Harka Gurung

Harka Gurung was born in 1939 in Lamjung, Central Nepal, and went to military school in India. He earned BA honors from Patna College, Patna, India, and later earned a post-graduate diploma (1961) and PhD (1965) from the University of Edinburgh in Scotland. Harka’s main areas of professional interest included demography, development planning, environment, geography, sociology, and tourism. He was a prominent conservation expert and Nepal’s foremost authority on the Himalaya, making significant contributions to the promotion of mountain tourism and the conservation of wildlife and environment. Harka lead the government committee formed to provide names to mountain peaks in the late 1970s. He was also the chief advisor to the Nepal Maintaining Association.

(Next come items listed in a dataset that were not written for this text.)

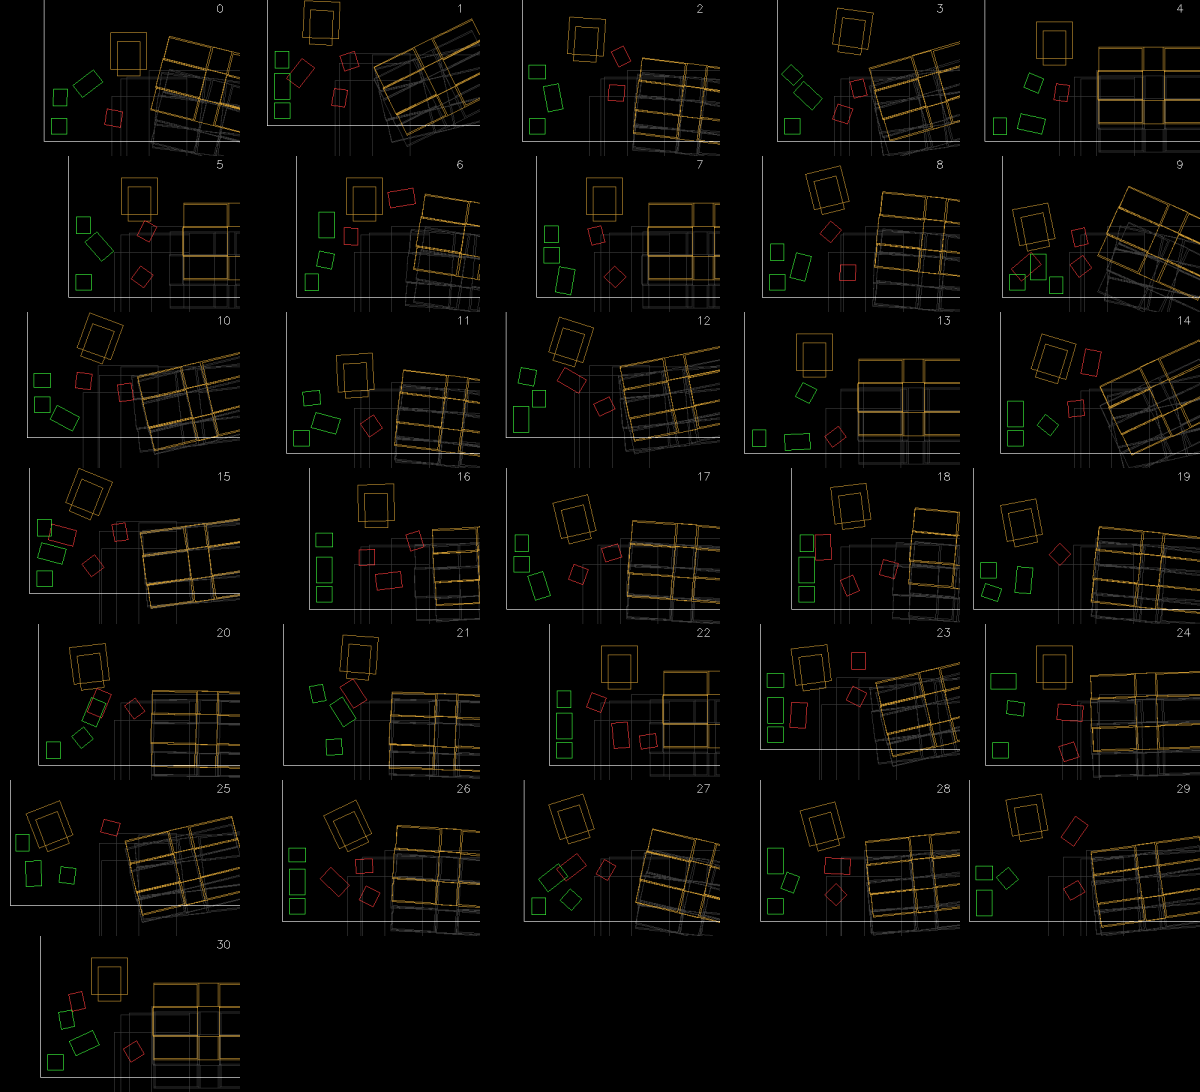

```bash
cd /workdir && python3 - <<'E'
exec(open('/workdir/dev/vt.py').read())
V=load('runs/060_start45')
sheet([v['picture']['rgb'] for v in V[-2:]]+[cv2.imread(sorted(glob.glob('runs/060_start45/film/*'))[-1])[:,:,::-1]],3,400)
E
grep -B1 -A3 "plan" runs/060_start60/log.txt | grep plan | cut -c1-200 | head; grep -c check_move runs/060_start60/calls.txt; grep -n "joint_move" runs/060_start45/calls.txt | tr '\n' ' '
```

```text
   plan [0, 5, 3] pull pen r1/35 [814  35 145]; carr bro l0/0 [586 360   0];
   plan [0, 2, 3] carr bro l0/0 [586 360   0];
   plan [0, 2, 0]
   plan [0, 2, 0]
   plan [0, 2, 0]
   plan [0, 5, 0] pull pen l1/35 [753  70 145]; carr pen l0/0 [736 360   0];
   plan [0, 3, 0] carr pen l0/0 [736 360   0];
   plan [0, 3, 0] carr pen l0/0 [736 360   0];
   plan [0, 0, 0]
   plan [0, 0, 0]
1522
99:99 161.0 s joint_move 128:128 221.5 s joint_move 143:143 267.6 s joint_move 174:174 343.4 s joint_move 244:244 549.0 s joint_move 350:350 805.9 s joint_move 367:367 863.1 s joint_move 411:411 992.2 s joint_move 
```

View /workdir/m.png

Harka served the government of Nepal at different times as member and vice chairman of the National Planning Commission (1968-75), minister of state for education (1975-78), and minister of state for tourism, industry and commerce, public works and transport. He also worked in academia as demonstrator at the University of Edinburgh, research fellow at the School of Oriental and African Studies at the University of London, lecturer at Tribhuvan University, and visiting fellow at the Population Institute/East-West Center. After leaving the government, he provided consulting services to numerous international organizations. Harka was director of the Asia Pacific Development Center, an inter-governmental think-tank (1993-97) and also served on the board of Lumbini Development Trust, International Centre for Integrated Mountain Development and International Institute of Educational Planning. Since 1991, Harka was associated with the research and consulting firm New ERA. Harka disagreed with the class and caste classification in Nepal and one religion/ one language policies. His work added to the debate over exclusion felt by many communities in Nepal. Harka authored numerous books including: Pokhara Valley: A Geographical Survey; Vignettes of Nepal and Annapurna to Dhaulagiri; A Decade of Mountaineering in Nepal Himalaya, 1950-1960; Janajati Serophero; From Exclusion to Inclusion: Socio-Political Agenda for Nepal; Faces of Nepal; Nature and Culture: Random Reflections; and Nepali Nationalism. His articles mainly focused on geography, nationalism, building of nation, and issues of Janajati indigenous people.